Funny thing about air-conditioning in New York – it’s powered by electricity, nearly a third of which in the state is derived directly from clean-burning natural gas. And according to the friendly dispatcher with whom we spoke at NYSEG (the major Southern Tier utility), a larger share of Binghamton’s electricity comes from natural gas than the average community in the state. So again: Activists oppose natural gas and the means for producing it. But they support the electricity derived from natural gas that makes air-conditioning possible. So in other words: They oppose being denied the latter, especially if it impacts their level of comfort in protesting the former. Got it?
Of course, lost in the recriminations over the decision to move the EPA forum from Binghamton to Syracuse – and then today’s news, to move the event itself to the month of September – is the broader realization that this “public information session,” as the agency calls it, won’t play a role in determining the scope and scale of EPA’s future study on the safety and performance of hydraulic fracturing – the second such study (as we mentioned) that EPA is doing on this general subject in the past six years.
Those decisions were made late last year by Congress, and confirmed earlier this year by the agency’sScience Advisory Board – instructing EPA to study the relationship between the use of fracturing technology and the safety and quality of underground sources of drinking water. The good news is that the science on this phenomenon is about as straightforward as it gets – which is why even EPA has been forced to admit (repeatedly) that not a single case of groundwater contamination has ever been tied to hydraulic fracturing in the 60 years it’s been in use.

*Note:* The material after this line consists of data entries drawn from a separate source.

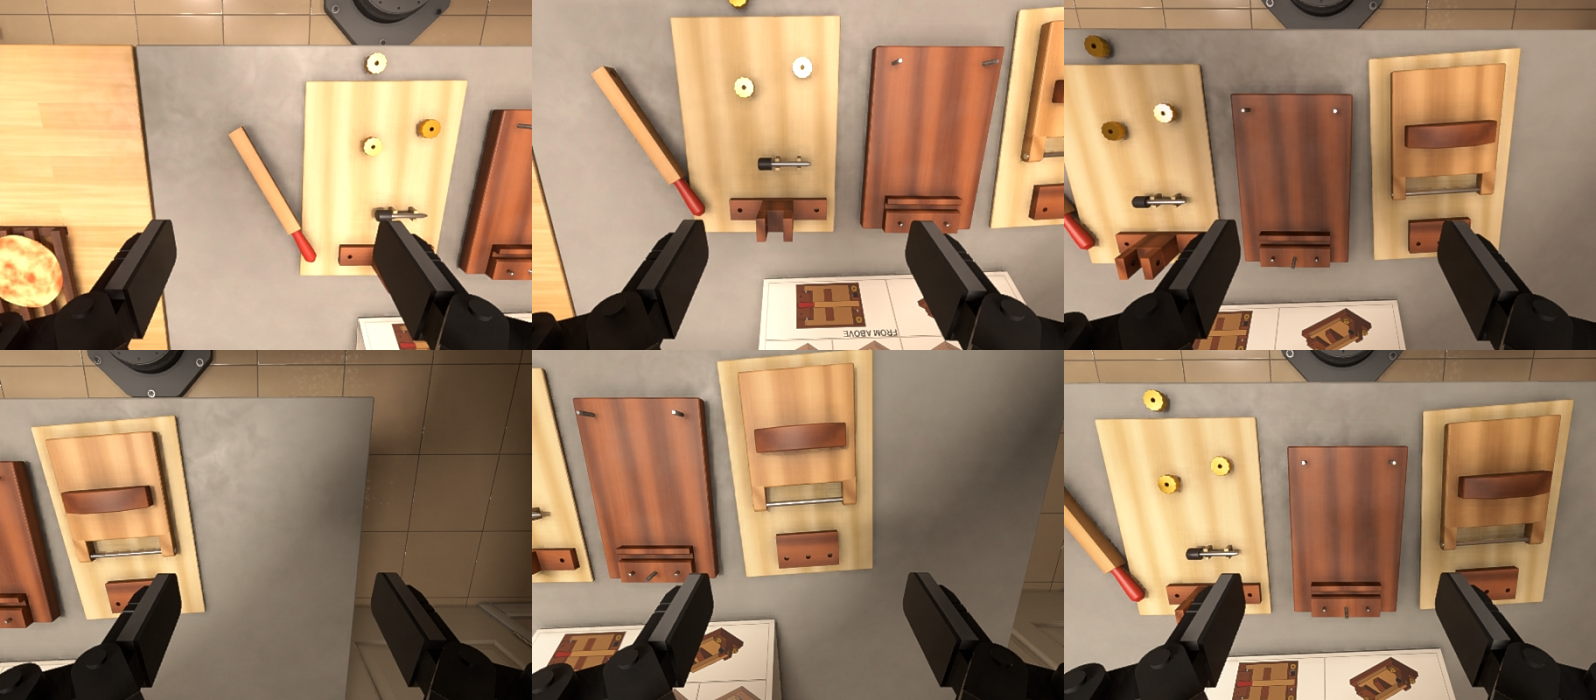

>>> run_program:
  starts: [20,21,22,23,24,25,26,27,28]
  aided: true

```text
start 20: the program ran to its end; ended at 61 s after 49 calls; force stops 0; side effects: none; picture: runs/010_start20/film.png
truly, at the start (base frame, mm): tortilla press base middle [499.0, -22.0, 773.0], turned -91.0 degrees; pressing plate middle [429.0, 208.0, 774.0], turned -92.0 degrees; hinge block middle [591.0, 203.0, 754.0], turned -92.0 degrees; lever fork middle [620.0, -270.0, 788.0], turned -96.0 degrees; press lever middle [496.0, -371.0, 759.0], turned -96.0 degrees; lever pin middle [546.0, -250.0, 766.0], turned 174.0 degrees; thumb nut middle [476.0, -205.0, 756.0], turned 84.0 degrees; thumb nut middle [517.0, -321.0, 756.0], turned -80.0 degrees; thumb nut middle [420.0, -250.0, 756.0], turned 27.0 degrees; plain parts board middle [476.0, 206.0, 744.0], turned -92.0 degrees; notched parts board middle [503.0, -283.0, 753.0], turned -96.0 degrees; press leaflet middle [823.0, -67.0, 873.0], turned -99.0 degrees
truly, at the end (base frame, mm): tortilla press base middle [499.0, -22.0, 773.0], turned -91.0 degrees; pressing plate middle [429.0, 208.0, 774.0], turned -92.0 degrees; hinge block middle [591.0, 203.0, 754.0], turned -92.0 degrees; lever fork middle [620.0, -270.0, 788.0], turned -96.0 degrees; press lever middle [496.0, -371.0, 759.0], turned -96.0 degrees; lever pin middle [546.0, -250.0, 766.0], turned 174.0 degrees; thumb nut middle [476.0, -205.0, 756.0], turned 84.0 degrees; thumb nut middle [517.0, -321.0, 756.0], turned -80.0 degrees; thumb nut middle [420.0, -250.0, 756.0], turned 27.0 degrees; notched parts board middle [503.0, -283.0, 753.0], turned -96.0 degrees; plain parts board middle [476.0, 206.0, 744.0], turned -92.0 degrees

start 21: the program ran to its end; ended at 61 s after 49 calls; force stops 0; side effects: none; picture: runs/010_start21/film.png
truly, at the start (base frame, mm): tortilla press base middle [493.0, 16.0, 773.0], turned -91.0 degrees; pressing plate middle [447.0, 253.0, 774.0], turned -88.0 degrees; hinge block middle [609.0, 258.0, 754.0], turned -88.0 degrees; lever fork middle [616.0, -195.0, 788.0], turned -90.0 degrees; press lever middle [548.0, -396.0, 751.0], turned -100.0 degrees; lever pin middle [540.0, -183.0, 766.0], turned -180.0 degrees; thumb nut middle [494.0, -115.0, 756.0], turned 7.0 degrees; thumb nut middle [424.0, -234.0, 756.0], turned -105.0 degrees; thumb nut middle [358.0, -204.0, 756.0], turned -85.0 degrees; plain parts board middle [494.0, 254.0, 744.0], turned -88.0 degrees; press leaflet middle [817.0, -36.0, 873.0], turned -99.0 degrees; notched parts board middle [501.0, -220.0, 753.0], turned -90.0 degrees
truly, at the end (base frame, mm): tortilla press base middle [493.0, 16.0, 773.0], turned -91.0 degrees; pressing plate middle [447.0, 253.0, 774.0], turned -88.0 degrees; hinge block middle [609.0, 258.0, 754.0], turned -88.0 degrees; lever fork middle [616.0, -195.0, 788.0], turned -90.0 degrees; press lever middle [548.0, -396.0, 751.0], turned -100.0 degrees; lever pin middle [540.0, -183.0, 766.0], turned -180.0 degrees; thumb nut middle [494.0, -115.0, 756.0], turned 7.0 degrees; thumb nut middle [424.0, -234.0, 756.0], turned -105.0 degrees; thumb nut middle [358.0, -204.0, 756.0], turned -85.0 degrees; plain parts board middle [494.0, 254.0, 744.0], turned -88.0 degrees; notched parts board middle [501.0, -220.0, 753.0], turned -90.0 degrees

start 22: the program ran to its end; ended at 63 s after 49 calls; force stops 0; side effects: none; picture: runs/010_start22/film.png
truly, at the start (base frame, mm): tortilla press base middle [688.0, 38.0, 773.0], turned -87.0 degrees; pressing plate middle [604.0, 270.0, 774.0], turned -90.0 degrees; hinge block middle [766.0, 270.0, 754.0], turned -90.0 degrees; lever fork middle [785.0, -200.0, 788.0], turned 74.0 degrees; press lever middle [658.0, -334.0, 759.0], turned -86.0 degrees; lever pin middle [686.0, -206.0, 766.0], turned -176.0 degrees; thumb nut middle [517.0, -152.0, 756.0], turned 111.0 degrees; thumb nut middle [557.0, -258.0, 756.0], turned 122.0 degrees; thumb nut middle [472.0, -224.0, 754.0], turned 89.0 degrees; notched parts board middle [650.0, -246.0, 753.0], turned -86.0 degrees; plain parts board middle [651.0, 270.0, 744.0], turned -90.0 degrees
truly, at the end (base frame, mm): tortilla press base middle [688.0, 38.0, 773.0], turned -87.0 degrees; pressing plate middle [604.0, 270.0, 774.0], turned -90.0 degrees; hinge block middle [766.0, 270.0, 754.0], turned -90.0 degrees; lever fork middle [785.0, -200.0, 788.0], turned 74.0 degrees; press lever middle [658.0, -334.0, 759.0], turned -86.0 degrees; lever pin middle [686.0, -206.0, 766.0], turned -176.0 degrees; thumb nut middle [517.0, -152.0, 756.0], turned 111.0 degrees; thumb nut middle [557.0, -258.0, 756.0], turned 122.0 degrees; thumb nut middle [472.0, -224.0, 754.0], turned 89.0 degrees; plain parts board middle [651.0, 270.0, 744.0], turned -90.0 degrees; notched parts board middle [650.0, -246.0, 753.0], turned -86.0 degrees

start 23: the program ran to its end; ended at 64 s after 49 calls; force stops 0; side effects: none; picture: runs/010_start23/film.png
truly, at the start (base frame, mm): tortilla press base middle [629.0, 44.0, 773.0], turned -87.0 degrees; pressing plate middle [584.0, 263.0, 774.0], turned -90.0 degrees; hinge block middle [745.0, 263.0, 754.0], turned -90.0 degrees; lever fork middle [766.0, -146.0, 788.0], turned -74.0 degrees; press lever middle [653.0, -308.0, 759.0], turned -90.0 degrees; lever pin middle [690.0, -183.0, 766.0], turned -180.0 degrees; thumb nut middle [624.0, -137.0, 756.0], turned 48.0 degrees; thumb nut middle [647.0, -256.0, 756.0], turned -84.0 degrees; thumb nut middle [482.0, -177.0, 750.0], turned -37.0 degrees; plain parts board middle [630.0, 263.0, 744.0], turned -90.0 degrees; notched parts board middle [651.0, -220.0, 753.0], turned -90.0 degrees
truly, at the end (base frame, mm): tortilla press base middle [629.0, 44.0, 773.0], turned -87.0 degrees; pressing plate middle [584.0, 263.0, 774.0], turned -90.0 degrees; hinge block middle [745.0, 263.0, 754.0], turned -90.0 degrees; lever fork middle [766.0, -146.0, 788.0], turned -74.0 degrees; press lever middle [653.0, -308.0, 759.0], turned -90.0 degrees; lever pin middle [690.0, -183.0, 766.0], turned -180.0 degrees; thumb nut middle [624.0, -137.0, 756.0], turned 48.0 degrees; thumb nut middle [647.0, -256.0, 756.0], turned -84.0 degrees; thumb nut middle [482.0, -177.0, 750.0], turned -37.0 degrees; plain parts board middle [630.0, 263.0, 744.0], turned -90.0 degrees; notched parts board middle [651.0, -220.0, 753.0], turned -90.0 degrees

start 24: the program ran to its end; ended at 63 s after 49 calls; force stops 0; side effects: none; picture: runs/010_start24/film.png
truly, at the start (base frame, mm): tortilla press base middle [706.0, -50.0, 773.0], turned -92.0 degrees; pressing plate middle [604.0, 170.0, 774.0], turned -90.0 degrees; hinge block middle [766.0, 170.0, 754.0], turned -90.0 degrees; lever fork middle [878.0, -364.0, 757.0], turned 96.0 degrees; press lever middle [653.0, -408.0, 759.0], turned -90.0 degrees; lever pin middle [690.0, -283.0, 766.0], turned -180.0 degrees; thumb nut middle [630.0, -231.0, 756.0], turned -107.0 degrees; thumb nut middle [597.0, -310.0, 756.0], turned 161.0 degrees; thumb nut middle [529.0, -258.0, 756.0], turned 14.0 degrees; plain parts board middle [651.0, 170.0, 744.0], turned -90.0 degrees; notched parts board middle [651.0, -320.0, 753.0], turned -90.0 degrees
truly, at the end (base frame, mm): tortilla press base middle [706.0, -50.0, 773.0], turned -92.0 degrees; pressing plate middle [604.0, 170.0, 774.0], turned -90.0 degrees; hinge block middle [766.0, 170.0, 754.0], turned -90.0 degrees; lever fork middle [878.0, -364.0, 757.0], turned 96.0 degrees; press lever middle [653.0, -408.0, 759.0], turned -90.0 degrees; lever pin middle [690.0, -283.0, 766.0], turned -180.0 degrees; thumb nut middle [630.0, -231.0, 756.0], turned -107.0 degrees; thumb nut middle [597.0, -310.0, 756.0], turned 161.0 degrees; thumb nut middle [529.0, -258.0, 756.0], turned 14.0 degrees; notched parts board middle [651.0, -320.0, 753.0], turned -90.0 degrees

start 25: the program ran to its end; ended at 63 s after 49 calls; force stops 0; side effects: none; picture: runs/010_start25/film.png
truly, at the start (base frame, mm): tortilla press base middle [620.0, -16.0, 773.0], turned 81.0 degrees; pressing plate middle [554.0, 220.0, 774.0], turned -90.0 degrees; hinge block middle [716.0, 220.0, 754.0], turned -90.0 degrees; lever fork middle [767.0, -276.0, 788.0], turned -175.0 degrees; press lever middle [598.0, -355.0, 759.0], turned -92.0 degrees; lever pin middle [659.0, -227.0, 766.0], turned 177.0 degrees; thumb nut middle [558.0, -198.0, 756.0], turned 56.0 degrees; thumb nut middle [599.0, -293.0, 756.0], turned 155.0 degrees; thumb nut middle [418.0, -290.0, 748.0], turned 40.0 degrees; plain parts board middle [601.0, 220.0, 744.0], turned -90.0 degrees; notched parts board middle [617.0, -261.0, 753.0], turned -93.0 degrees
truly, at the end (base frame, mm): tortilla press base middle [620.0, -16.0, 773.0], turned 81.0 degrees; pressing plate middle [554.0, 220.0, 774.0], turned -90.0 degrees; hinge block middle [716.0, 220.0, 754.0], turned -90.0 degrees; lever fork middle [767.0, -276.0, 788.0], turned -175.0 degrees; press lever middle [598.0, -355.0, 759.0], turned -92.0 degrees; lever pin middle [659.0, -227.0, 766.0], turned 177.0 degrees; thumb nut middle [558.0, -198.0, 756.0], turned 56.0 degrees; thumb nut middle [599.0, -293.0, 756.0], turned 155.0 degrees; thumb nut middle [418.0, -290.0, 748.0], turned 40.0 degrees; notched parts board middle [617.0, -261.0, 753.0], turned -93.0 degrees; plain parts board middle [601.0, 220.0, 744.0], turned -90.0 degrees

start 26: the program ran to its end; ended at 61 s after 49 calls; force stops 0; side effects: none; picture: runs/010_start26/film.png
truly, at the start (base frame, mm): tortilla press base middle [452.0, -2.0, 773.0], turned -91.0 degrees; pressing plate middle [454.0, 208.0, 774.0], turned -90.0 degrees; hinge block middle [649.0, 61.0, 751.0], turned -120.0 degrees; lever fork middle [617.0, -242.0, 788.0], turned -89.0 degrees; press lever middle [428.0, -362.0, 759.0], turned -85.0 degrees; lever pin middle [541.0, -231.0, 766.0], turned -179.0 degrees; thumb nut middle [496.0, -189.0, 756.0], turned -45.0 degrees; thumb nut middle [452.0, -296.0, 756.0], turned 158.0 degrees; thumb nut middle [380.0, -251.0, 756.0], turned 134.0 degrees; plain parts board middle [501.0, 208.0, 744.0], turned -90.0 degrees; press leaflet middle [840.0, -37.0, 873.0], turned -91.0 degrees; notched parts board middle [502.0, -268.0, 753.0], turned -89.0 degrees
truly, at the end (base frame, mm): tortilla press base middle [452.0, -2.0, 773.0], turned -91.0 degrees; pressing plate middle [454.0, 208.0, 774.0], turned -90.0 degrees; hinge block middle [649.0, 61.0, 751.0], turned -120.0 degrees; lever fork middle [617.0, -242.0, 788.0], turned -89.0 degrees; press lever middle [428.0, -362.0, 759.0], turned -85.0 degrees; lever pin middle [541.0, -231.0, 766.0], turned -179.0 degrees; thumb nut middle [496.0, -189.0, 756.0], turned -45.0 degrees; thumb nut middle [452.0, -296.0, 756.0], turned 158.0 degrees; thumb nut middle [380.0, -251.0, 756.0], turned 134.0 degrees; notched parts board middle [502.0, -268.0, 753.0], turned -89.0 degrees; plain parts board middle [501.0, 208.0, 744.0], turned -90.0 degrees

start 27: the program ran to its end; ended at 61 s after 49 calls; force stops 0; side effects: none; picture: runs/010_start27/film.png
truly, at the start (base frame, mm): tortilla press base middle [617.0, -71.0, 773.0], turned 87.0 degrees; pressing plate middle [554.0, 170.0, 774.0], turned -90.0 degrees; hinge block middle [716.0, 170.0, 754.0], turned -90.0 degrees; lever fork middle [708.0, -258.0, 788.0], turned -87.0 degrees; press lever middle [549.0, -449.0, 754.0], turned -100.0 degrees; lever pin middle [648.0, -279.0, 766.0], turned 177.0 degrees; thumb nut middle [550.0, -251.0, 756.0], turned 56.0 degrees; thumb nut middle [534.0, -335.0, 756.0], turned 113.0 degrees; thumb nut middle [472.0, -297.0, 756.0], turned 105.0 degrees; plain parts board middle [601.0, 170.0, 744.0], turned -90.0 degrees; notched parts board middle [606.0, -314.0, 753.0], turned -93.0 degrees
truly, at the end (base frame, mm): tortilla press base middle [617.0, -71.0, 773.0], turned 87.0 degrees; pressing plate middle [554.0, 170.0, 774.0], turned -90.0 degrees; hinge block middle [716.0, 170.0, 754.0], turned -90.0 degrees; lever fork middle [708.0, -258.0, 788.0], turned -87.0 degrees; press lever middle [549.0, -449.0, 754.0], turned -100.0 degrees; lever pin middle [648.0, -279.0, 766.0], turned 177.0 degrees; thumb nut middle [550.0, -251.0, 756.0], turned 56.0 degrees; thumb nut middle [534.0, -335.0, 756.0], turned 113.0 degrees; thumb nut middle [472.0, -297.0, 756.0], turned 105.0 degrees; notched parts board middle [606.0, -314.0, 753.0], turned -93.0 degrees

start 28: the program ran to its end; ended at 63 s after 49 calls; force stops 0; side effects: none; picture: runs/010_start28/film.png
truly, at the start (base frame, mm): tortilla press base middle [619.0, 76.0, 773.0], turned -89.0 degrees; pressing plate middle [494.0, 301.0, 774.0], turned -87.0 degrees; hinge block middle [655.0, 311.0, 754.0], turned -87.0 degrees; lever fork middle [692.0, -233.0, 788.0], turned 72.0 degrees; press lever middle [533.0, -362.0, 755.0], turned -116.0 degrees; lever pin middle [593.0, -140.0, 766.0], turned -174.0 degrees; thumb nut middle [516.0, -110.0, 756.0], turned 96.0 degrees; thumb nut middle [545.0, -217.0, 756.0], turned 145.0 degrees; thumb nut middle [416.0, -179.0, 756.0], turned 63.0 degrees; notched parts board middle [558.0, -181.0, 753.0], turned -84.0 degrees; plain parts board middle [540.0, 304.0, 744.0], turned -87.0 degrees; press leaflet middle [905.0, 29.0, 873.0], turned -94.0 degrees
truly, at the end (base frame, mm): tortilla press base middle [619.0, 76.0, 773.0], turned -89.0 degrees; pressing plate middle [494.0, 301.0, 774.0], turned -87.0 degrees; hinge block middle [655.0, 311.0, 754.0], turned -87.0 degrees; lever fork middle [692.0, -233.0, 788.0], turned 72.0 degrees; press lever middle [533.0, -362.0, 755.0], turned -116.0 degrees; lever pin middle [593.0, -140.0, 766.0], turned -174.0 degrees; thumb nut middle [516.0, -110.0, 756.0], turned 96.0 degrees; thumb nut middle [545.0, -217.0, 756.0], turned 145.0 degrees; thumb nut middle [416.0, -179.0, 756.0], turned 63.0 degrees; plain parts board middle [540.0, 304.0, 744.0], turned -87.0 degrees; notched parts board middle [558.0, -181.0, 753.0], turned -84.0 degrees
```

Unfortunately, if the previous three “public information sessions” over which presided EPA this summer are any indication, the event in Syracuse next month won’t focus all that much on the factual history associated with hydraulic fracturing’s safe and efficient use in New York State over the past half-century. Nor will the panels or participants spend much time considering the enormous job-creating and broader economic potential that responsible Marcellus exploration can leverage for a state with 900,000 residents on the unemployment rolls and a $9 billion gap in the budget.
No, it probably won’t have much of that. But according to one invite we received in the (electronic) mail, there will be plenty of bands on hand — The Sim Redmond Band, the Tioga County Heymakers, and a group called “Sophistafunk,” just to name a few. And who knows? Maybe these guys feel the same way about the promise and potential of clean-burning natural gas for New York as we do (their guitars aren’t powered by wind, after all).
Guess we’ll eventually have the opportunity to find out. Just have to wait ‘til September to do it.